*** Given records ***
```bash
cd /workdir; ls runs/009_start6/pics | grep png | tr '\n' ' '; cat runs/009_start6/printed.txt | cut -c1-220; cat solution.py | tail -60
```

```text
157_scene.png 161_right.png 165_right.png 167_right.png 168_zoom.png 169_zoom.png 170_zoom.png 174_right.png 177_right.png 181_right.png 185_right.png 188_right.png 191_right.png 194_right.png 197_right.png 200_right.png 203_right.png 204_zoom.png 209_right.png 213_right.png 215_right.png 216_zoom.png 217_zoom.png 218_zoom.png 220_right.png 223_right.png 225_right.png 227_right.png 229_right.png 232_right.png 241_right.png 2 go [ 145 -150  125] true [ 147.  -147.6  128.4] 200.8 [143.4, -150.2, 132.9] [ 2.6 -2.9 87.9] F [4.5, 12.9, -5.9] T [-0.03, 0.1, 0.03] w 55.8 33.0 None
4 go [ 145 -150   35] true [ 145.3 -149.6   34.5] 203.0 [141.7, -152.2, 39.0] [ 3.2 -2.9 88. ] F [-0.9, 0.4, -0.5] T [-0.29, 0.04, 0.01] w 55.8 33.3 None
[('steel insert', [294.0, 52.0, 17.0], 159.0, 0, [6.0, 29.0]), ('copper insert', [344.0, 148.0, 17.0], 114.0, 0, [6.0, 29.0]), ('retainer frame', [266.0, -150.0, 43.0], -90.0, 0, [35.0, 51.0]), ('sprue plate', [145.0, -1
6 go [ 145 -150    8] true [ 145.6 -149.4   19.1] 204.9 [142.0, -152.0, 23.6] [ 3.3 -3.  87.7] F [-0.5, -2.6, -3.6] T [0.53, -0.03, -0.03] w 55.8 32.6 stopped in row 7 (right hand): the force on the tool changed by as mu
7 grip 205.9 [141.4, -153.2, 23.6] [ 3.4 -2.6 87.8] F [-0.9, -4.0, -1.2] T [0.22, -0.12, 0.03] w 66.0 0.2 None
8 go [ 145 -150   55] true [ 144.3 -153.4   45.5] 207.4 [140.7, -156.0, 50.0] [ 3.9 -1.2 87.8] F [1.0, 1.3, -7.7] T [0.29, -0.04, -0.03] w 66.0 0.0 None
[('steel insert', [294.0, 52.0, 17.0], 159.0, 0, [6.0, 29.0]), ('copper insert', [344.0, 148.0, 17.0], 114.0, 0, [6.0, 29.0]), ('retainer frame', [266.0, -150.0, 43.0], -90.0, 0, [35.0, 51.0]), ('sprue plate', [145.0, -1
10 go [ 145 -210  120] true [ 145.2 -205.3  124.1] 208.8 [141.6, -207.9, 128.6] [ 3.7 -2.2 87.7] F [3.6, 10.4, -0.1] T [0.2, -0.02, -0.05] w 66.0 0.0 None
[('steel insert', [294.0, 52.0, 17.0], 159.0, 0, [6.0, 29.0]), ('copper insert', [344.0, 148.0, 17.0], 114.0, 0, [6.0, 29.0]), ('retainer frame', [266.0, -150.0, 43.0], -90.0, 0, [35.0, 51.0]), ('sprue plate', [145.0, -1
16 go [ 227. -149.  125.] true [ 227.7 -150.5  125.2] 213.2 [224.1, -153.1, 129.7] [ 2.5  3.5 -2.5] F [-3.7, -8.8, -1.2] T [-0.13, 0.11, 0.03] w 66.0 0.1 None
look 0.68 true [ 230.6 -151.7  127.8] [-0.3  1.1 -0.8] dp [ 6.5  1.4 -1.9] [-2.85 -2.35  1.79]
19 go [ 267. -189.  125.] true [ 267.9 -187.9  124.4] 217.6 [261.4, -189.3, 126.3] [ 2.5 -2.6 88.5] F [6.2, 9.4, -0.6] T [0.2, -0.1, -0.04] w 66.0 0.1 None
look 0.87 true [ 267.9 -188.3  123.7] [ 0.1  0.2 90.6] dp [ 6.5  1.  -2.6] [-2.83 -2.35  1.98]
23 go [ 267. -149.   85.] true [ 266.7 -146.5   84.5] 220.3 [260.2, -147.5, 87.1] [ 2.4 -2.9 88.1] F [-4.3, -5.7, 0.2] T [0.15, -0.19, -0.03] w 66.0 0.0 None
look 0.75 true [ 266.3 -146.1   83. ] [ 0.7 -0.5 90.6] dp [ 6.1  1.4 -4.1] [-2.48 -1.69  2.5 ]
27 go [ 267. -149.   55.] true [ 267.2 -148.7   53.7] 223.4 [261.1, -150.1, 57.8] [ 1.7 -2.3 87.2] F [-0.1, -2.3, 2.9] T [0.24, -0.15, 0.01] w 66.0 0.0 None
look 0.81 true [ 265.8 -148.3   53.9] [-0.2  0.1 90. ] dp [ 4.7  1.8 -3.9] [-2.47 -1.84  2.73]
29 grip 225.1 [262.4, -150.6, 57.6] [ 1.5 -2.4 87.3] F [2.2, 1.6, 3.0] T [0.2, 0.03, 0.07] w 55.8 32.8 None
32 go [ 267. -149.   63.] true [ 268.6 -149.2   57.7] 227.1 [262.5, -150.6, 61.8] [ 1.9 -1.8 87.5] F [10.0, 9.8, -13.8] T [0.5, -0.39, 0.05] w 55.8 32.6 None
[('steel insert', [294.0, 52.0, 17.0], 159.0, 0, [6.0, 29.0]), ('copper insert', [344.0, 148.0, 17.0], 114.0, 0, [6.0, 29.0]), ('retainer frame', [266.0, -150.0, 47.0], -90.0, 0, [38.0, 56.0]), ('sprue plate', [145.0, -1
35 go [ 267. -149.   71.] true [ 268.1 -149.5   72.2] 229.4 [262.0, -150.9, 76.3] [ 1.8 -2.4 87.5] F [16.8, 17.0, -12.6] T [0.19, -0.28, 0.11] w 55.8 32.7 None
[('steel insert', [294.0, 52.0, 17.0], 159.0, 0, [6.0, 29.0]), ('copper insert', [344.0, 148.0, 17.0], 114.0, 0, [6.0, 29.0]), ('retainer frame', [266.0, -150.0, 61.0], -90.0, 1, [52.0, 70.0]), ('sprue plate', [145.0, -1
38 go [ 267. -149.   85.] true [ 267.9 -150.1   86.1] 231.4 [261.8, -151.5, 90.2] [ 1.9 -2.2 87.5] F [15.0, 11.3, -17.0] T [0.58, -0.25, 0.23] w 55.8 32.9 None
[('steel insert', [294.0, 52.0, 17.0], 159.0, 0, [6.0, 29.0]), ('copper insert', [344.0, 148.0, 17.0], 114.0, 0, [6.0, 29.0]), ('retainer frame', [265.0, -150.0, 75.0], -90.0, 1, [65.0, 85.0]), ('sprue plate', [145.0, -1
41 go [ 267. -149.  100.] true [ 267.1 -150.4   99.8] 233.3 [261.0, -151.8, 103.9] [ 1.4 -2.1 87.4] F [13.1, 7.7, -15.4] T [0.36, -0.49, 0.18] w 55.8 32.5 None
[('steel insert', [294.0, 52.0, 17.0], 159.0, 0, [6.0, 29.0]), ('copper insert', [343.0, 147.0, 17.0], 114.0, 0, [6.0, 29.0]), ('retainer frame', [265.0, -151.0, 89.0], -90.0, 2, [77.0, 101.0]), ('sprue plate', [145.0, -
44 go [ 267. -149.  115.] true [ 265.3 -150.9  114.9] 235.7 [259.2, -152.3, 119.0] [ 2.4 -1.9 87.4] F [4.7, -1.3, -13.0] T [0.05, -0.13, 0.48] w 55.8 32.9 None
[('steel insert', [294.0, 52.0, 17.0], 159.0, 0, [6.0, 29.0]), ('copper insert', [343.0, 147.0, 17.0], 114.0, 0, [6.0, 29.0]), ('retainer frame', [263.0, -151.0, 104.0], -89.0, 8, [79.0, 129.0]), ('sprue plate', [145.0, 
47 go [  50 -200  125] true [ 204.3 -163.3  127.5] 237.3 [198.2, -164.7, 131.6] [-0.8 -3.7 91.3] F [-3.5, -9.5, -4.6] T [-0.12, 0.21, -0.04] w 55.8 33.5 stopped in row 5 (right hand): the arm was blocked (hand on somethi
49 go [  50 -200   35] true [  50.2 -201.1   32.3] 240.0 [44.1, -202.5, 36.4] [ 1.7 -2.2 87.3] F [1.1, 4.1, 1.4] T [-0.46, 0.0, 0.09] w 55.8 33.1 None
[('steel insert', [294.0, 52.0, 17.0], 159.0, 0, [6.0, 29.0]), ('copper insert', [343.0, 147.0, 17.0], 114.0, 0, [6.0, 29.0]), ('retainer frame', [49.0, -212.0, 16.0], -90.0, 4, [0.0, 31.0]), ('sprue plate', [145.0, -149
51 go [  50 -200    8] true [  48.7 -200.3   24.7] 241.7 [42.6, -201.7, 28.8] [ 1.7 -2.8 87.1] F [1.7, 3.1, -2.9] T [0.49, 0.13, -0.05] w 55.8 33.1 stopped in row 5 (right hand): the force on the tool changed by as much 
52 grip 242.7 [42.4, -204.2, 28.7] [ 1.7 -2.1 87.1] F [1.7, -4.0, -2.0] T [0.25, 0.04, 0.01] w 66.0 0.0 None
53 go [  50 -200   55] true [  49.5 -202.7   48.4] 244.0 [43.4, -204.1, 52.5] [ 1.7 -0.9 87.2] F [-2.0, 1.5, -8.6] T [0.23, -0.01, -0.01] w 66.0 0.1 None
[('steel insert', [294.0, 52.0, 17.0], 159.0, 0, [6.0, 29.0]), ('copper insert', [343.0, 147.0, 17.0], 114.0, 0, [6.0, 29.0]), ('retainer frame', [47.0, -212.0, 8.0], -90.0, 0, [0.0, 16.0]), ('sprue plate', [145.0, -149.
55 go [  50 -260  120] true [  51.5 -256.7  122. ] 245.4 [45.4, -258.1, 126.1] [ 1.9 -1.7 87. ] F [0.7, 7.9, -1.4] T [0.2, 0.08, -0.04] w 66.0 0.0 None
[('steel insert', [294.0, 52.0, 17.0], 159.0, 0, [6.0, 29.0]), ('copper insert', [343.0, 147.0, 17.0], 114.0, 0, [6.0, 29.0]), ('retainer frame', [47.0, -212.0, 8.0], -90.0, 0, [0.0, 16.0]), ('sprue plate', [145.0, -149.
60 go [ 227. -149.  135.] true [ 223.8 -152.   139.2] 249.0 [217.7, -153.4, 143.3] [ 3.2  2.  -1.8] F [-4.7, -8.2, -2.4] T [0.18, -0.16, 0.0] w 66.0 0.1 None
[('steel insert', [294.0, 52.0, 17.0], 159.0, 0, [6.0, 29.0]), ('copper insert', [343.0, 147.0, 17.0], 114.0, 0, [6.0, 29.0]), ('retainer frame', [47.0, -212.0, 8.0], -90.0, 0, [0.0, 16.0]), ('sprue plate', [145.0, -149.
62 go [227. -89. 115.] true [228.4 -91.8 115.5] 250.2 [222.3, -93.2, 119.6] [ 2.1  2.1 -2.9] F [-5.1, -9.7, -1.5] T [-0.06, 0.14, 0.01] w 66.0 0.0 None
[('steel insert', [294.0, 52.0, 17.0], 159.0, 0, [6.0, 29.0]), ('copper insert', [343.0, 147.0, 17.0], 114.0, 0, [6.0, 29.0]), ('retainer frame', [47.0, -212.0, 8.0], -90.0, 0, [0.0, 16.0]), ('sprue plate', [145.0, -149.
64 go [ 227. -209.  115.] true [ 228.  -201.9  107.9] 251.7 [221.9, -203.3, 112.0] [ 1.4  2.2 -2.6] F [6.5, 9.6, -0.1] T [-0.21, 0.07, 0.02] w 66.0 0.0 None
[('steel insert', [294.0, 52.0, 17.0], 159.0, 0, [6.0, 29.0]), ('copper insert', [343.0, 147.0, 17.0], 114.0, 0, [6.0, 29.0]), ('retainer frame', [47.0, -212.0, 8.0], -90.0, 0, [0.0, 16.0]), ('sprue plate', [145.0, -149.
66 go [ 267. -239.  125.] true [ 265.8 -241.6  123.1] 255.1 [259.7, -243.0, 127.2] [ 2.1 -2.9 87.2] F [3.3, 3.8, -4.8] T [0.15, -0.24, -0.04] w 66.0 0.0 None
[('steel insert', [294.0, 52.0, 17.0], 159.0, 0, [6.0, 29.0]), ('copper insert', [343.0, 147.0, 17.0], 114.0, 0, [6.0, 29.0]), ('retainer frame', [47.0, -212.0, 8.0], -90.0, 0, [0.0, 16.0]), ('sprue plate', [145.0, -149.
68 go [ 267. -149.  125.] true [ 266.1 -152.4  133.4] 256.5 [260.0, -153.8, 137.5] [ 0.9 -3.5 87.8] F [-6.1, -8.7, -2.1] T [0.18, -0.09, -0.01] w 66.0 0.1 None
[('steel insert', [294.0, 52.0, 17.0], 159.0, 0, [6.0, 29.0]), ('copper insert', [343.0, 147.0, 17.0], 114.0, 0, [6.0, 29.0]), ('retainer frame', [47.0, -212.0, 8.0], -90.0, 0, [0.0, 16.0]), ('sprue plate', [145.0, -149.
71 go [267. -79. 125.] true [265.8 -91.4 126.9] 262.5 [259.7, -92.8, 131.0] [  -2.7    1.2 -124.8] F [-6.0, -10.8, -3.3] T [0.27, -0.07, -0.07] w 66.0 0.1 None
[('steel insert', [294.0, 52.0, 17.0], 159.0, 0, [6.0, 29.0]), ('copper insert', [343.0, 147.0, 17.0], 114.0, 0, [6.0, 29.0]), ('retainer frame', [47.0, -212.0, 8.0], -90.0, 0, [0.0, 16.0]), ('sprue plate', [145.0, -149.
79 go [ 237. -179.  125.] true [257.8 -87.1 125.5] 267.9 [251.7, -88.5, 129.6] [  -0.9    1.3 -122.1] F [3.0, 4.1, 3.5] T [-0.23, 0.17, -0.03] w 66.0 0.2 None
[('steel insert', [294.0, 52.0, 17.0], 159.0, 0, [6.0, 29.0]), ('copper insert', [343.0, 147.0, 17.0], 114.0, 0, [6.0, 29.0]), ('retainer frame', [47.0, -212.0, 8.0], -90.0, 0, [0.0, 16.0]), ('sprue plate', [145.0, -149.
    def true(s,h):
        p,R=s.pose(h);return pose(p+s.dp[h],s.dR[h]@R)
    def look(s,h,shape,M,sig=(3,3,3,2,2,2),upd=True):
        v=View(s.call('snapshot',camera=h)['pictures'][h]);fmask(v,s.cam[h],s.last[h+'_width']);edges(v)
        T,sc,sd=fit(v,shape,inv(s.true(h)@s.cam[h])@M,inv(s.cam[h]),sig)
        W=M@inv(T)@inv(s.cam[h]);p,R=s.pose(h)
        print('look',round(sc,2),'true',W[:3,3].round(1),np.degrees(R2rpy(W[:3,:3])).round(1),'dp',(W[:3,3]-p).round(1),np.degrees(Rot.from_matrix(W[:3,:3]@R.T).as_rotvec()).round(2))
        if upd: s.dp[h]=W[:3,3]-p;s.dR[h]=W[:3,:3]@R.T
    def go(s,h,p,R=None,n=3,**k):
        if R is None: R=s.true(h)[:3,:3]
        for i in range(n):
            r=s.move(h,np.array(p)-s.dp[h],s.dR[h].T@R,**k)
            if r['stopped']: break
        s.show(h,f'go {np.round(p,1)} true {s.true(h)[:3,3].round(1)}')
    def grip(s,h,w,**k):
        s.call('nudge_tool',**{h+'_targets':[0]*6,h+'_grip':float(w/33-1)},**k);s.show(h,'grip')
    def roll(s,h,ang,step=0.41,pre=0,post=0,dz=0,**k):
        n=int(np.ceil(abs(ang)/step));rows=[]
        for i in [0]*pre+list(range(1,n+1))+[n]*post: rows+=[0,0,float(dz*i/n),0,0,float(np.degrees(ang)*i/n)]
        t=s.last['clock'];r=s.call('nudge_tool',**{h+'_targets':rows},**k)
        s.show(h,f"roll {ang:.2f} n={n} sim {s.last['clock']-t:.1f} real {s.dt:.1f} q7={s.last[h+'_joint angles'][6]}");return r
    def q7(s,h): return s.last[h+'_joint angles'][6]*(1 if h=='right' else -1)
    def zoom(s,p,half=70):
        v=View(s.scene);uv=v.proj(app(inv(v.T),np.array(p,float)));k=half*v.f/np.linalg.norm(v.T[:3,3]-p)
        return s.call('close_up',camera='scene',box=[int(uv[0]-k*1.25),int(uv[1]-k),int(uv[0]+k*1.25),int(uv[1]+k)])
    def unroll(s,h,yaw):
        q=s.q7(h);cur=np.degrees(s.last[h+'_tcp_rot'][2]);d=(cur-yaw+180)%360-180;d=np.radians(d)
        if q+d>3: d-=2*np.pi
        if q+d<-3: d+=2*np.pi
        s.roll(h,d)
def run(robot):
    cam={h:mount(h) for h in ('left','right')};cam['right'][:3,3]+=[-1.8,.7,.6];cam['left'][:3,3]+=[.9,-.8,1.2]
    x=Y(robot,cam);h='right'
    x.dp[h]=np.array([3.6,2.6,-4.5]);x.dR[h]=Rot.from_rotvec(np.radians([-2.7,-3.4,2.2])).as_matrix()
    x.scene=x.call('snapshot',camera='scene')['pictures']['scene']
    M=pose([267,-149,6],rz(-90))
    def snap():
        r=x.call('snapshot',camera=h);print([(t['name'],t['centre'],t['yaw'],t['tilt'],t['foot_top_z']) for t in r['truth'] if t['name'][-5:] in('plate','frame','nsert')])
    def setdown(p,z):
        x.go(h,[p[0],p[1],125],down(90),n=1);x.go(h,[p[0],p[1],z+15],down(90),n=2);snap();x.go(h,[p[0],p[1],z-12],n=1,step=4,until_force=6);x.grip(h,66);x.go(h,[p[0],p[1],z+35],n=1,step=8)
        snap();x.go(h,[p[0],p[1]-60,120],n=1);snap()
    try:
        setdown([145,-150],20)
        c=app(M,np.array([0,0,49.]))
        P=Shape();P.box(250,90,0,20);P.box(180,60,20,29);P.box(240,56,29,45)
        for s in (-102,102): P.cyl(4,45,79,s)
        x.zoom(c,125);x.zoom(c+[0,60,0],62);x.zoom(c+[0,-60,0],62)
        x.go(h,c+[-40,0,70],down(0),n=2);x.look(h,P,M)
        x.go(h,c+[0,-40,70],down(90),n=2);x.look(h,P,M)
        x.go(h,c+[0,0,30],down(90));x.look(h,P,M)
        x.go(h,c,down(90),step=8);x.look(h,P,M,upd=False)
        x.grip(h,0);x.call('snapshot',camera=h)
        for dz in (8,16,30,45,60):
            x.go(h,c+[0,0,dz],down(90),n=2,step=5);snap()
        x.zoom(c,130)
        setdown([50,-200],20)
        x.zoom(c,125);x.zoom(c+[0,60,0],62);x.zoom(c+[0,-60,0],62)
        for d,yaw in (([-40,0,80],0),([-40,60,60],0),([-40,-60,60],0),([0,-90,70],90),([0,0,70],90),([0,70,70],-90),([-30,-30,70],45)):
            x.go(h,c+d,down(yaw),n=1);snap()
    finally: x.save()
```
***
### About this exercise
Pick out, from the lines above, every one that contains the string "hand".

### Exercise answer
6 go [ 145 -150    8] true [ 145.6 -149.4   19.1] 204.9 [142.0, -152.0, 23.6] [ 3.3 -3.  87.7] F [-0.5, -2.6, -3.6] T [0.53, -0.03, -0.03] w 55.8 32.6 stopped in row 7 (right hand): the force on the tool changed by as mu
47 go [  50 -200  125] true [ 204.3 -163.3  127.5] 237.3 [198.2, -164.7, 131.6] [-0.8 -3.7 91.3] F [-3.5, -9.5, -4.6] T [-0.12, 0.21, -0.04] w 55.8 33.5 stopped in row 5 (right hand): the arm was blocked (hand on somethi
51 go [  50 -200    8] true [  48.7 -200.3   24.7] 241.7 [42.6, -201.7, 28.8] [ 1.7 -2.8 87.1] F [1.7, 3.1, -2.9] T [0.49, 0.13, -0.05] w 55.8 33.1 stopped in row 5 (right hand): the force on the tool changed by as much 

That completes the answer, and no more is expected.